Radiology: PET/CT can detect recurrent prostate cancer

Images in a patient who had undergone radical prostatectomy (PSA level, 2.97 ng/mL). Transverse PET and fused PET/CT scans obtained with anti-3-18F-FACBC. SPECT and fused SPECT/CT scans obtained with 111In–capromab pendetide. Image source: Radiology 2011;259(3):852-861.
The synthetic amino acid analog radiotracer anti-1-amino-3-18F-fluorocyclobutane-1-carboxylic acid (anti-3-18F-FACBC) with PET/CT is more sensitive than 111In-capromab pendetide in the detection of recurrent prostate carcinoma.

Prostate carcinoma is the second leading cause of death in men in the U.S., with 32,050 estimated deaths in 2010. Although approximately 30 percent of patients will experience recurrence of elevated prostate-specific antigen (PSA) levels, those with biochemical failure may not manifest clinical disease, according to David M. Schuster, MD, from the department of radiology at Emory University Hospital in Atlanta, and colleagues.

The authors wrote, “PSA level in isolation is not an adequate end point and must be correlated in clinical context. Even an increase in PSA level after prostatectomy does not necessarily equate with clinical failure.” They added there is no ideal method with which to establish truth in all circumstances, as reflected in the acceptable practice variations in the restaging of patients with prostate carcinoma, and therefore, the researchers chose to default to biopsy findings.

In conducting this study, they set out to compare the diagnostic performance of the synthetic amino acid analog radiotracer anti-3-18F-FACBC with that of 111In–capromab pendetide in the detection of recurrent prostate carcinoma.

In a study of 50 patients (mean age, 68.3 years; age range, 50 to 90 years), the researchers found that amino acid transport as characterized with anti-3-18F-FACBC PET/CT depicted local recurrence with a sensitivity of 89 percent, whereas conventional imaging with 111In-capromab pendetide SPECT/CT had a sensitivity of 69 percent.

In the detection of extraprostatic recurrent disease, anti-3-18F-FACBC PET/CT had 100 percent sensitivity, a specificity of 100 percent and an accuracy of 100 percent. Comparatively, 111In-capromab pendetide SPECT/CT had 10 percent sensitivity, specificity of 100 percent and accuracy of 47 percent. 
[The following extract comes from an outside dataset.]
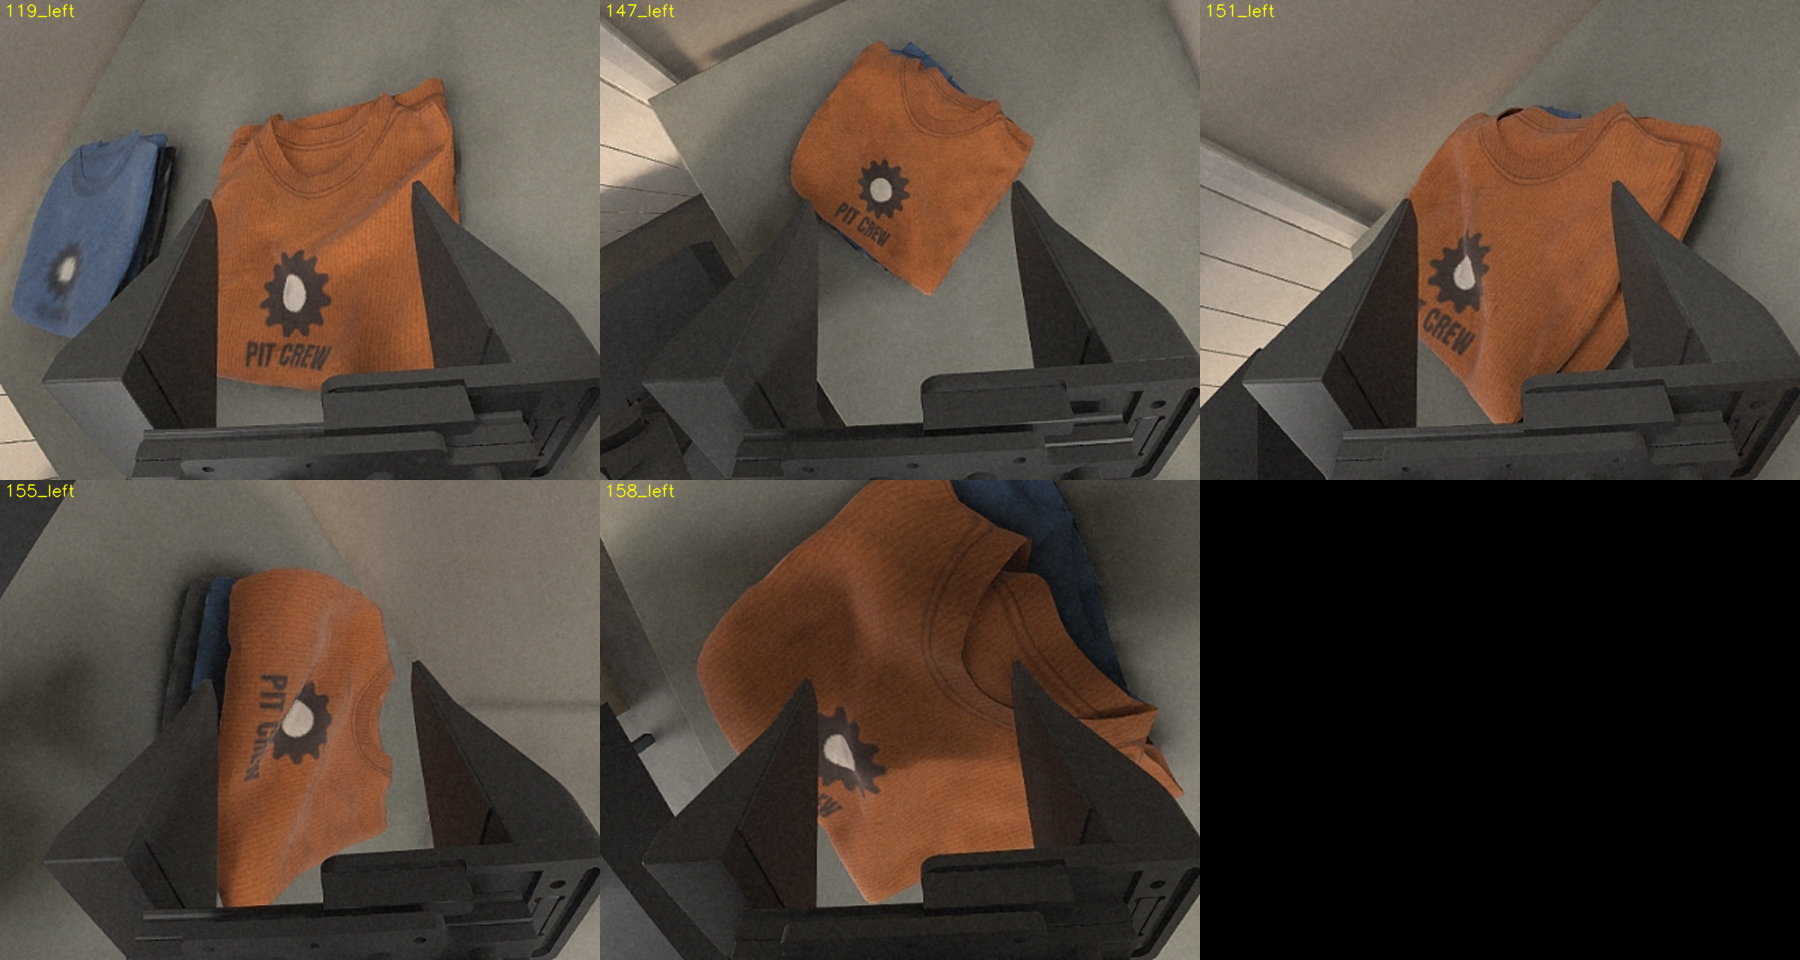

Schuster and colleagues concluded that anti-3-18F-FACBC PET/CT is also highly accurate in differentiating prostatic from extraprostatic disease and can be used to accurately restage prostate cancer.

However, the authors noted that direct comparisons of anti-3-18F-FACBC PET/CT to “other promising imaging techniques, such as choline PET/CT and/or advanced MRI, ideally with use of the patient as his own control in a multicenter environment, should be carried out before clinical recommendations can be made.”